Moralimiz bozuk olduğunda genelde uyumayı ve olayı unutmayı tercih ederiz. Ancak uzmanlar uyumanın hiç de çözüm olmadığını söylüyor. Konuyla ilgili açıklama yapan Uzman Psikolog Özge Genlik, morali bozuk olanın uyumaması gerektiğini söylüyor. Gerekçe ise, beynin dinlendiğinde kötü gelen şeylerin daha da belirgin bir hale gelmesi. Genlik aynı zamanda insanlara günde 5 defa kendisini dinlemesini de tavsiye ediyor. "Her gün 5 dakika boyunca tek başınalık deneyimleriniz olsun." diyen Genlik, bu sürede bedendeki değişen hislerin takip edilmesini söyledi.

Beynimizin, vücudumuzdaki tüm sinir ağıyla sürekli irtibat halinde olan milyonlarca sinir hücresinden oluşan esnek ve her an dönüşüm halinde olan muhteşem bir organ olduğunu anlatan Uzman Psikolog Özge Genlik, “Olumlu duygular deneyimlediğimizde; nöronlar arasında daha fazla ve güçlü bağlar kurulur çünkü beyin olumlu duygulanımlar deneyimlediğini algıladığında “endorfin" salınımını artırır. Bu da parasempatik sinir sisteminin aktifleşmesini sağlar; kendimizi daha dingin, rahatlamış, mutlu, iyi hissederiz"  dedi.

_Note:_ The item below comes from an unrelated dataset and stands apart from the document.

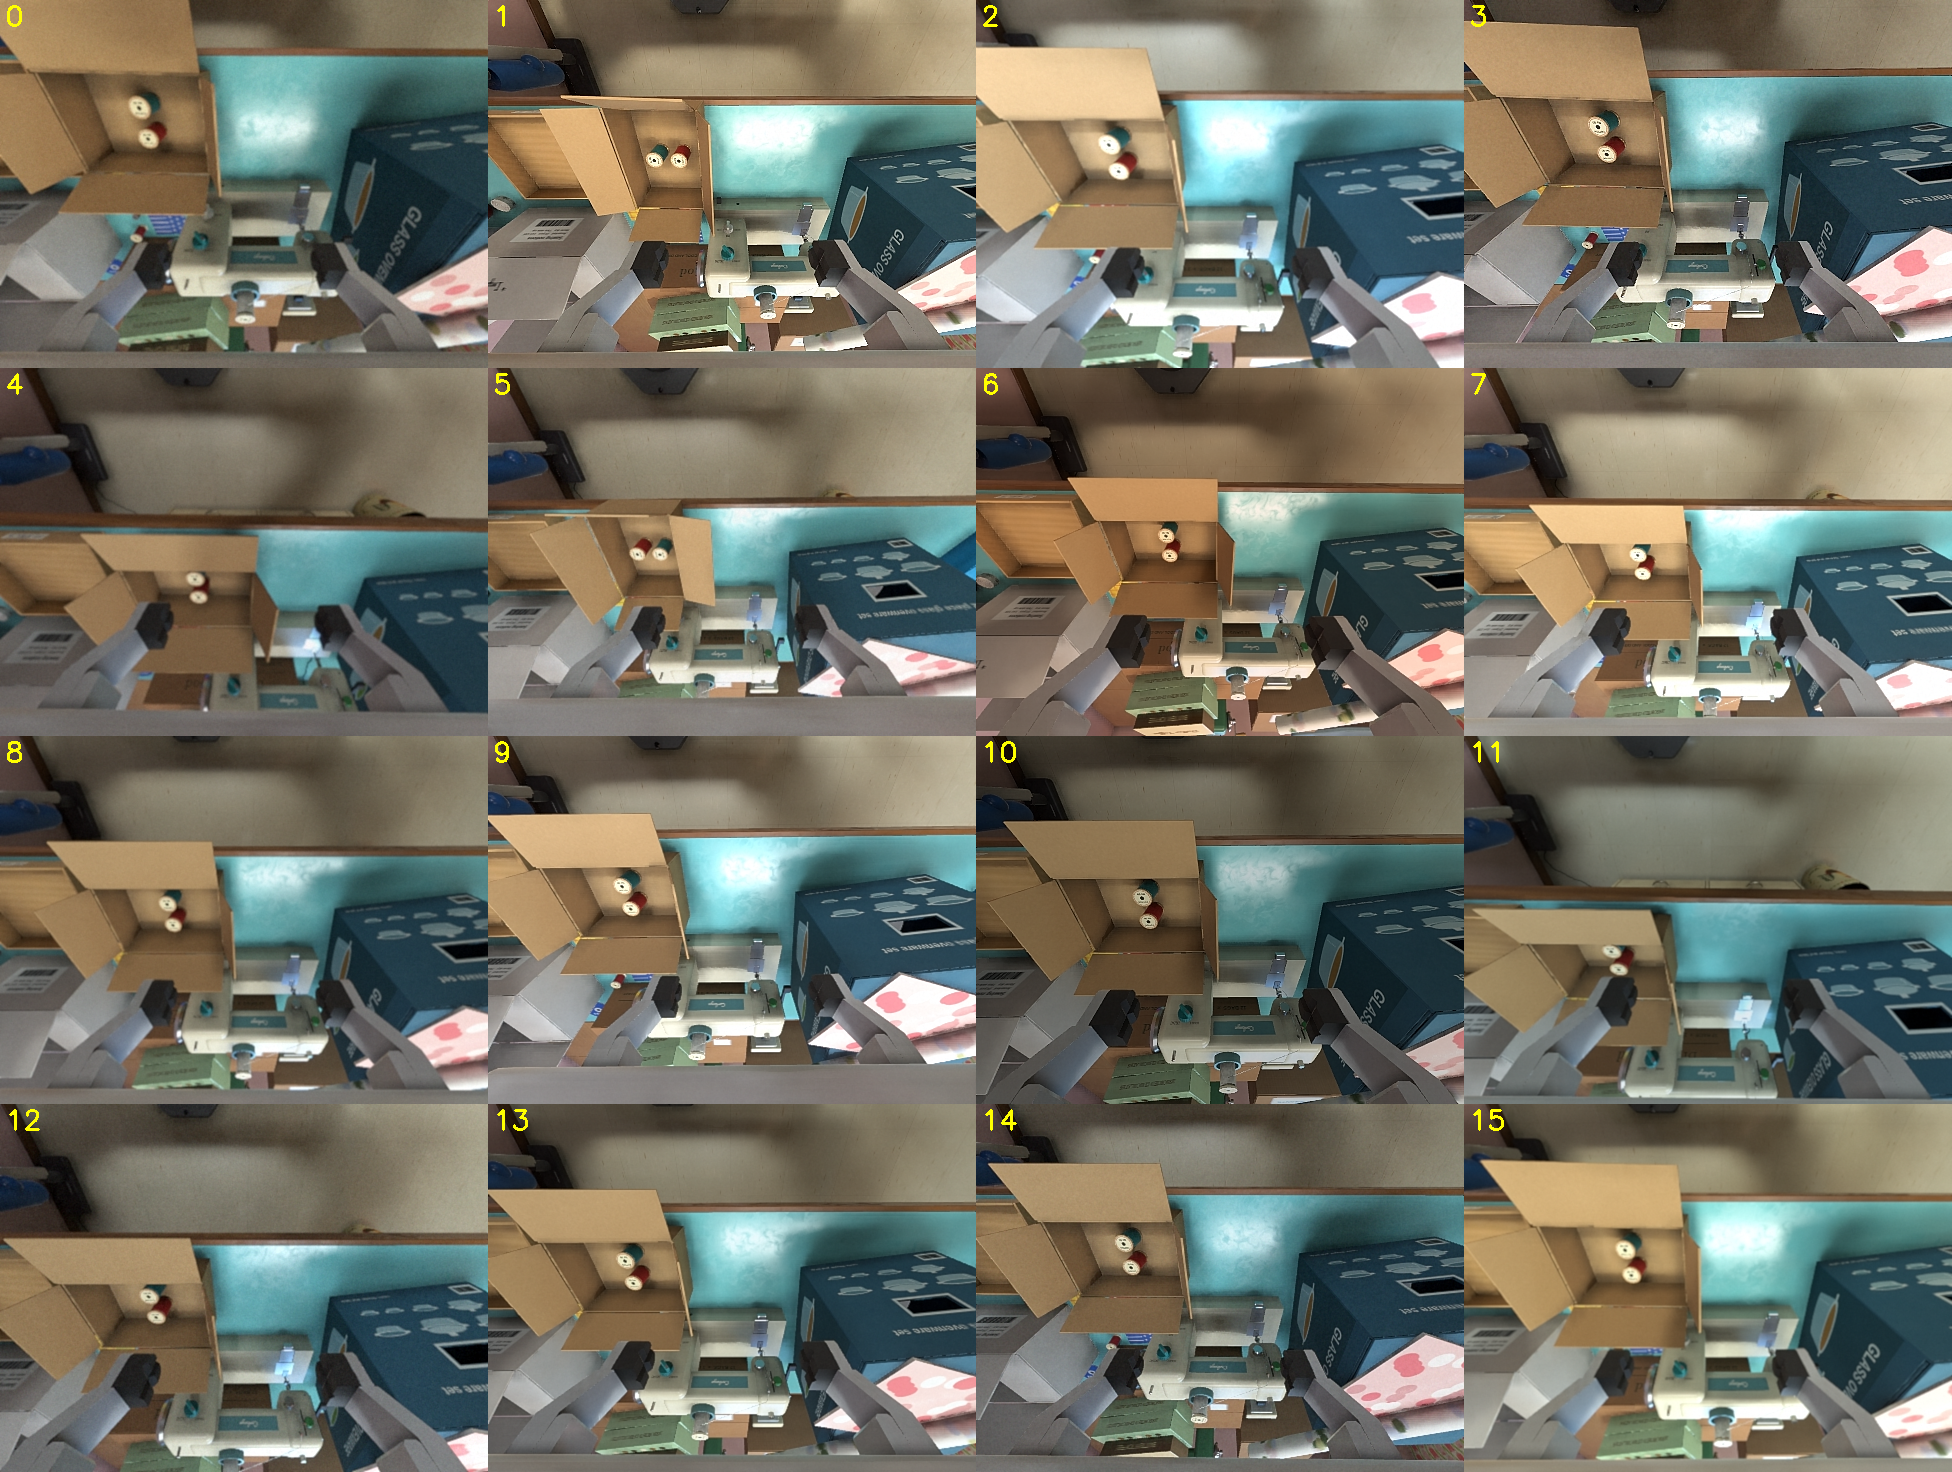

Uzman Psikolog Özge Genlik sözlerine şöyle devam etti: “Olumsuz duygular deneyimlediğmiz de ise beyin organizmanın bütünselliğini korumak, onu hayatta tutmak için kortizol salınımını artırır, böylelikle sempatik sinir sistemi aktifleşir ve beynin korteks alanındaki işlevsellik azalmaya başlar. Kişi konsantrasyon güçlükleri deneyimler, geçmiş deneyimlerini hatırlamakta güçlük çekmeye başlar ve içgüdüsel davranmaya yönelir. Kendimizi gergin, huzursuz hisseder, otomatik eylemlerde bulunuruz.

Duygularınızı yönetin!

Beyin; vücudu yönetir, kontrol eder, organizmanın çevreye uyumunu sağlar. Yaşamımızda bilinç sadece %3 oranında etkili; kalan yüzde 97'si bilinçaltı mekanizma tarafından yönetilmektedir. Bu bağlamda sürekli odaklandığınız düşünceyi, beyin organizmayı hayatta tutacak kadar önemli bir olgu zannettiği için siz farkında olmasanız da tüm enerjisini o duygu, düşünce üzerine toplar. Bu nedenle üzüntü duygusunu deneyimliyorsanız daha fazla üzüntü hissetmeye başlarsınız. Beyin nöronları da kendi aralarındaki iletişimde üzüntü duygusunu çağrıştıran diğer anıları da çağırırlar ve böylece bu duygu daha da güçlenir, büyür. Halbuki dış dünyayı ilk algılayan kalptir. Kalp, tıpkı beyin gibi sürekli dönüşüm gerçekleştiren sinir hücrelerine sahiptir. Kalbin oluşturduğu hormonlar; duygusal hafıza, hisleri algılama, mekan-çevre algılama, problem çözme de önemli ölçüde rol oynamaktadır.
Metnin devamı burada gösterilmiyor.